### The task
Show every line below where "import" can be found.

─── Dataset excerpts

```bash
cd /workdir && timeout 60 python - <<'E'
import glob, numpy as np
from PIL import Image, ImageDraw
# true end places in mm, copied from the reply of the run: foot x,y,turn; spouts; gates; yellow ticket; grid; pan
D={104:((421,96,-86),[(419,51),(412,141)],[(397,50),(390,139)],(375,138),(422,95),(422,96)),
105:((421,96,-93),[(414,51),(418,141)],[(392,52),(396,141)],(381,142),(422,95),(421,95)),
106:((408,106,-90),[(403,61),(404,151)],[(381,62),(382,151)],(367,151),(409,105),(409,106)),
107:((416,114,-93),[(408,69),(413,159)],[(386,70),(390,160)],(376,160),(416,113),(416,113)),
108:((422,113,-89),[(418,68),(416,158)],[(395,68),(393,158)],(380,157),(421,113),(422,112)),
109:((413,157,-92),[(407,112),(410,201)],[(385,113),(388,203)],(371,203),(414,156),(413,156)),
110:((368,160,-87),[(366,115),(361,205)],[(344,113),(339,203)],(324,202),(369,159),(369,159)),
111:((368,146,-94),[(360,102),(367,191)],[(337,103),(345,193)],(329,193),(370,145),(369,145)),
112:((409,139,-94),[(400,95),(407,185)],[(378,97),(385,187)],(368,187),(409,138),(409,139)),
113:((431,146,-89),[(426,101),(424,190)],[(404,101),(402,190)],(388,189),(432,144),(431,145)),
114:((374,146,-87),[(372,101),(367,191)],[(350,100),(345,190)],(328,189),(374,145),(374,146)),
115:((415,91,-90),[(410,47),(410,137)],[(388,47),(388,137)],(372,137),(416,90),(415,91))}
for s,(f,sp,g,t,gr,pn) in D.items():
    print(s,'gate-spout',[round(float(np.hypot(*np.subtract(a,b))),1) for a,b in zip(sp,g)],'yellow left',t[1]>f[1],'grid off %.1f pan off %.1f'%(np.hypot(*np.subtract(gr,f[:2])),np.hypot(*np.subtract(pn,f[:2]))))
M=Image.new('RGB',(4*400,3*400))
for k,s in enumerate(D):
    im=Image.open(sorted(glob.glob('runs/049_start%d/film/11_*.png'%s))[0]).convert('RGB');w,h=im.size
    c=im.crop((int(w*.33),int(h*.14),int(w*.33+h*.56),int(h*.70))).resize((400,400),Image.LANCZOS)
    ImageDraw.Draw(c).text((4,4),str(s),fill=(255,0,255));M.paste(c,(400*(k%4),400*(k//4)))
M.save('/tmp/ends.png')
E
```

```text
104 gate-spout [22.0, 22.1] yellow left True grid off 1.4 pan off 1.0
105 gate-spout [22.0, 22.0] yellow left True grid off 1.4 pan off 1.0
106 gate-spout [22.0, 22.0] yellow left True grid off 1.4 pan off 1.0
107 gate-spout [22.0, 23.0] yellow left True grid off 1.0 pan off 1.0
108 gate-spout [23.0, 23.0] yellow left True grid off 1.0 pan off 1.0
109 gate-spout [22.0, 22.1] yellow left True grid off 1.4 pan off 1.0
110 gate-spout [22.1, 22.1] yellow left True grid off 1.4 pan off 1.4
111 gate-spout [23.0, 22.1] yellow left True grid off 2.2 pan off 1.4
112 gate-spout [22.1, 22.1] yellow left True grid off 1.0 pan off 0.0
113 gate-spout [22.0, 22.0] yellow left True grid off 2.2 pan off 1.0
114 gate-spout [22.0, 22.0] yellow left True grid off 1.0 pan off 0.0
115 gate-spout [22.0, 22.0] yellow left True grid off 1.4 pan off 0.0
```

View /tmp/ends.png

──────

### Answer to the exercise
import glob, numpy as np
from PIL import Image, ImageDraw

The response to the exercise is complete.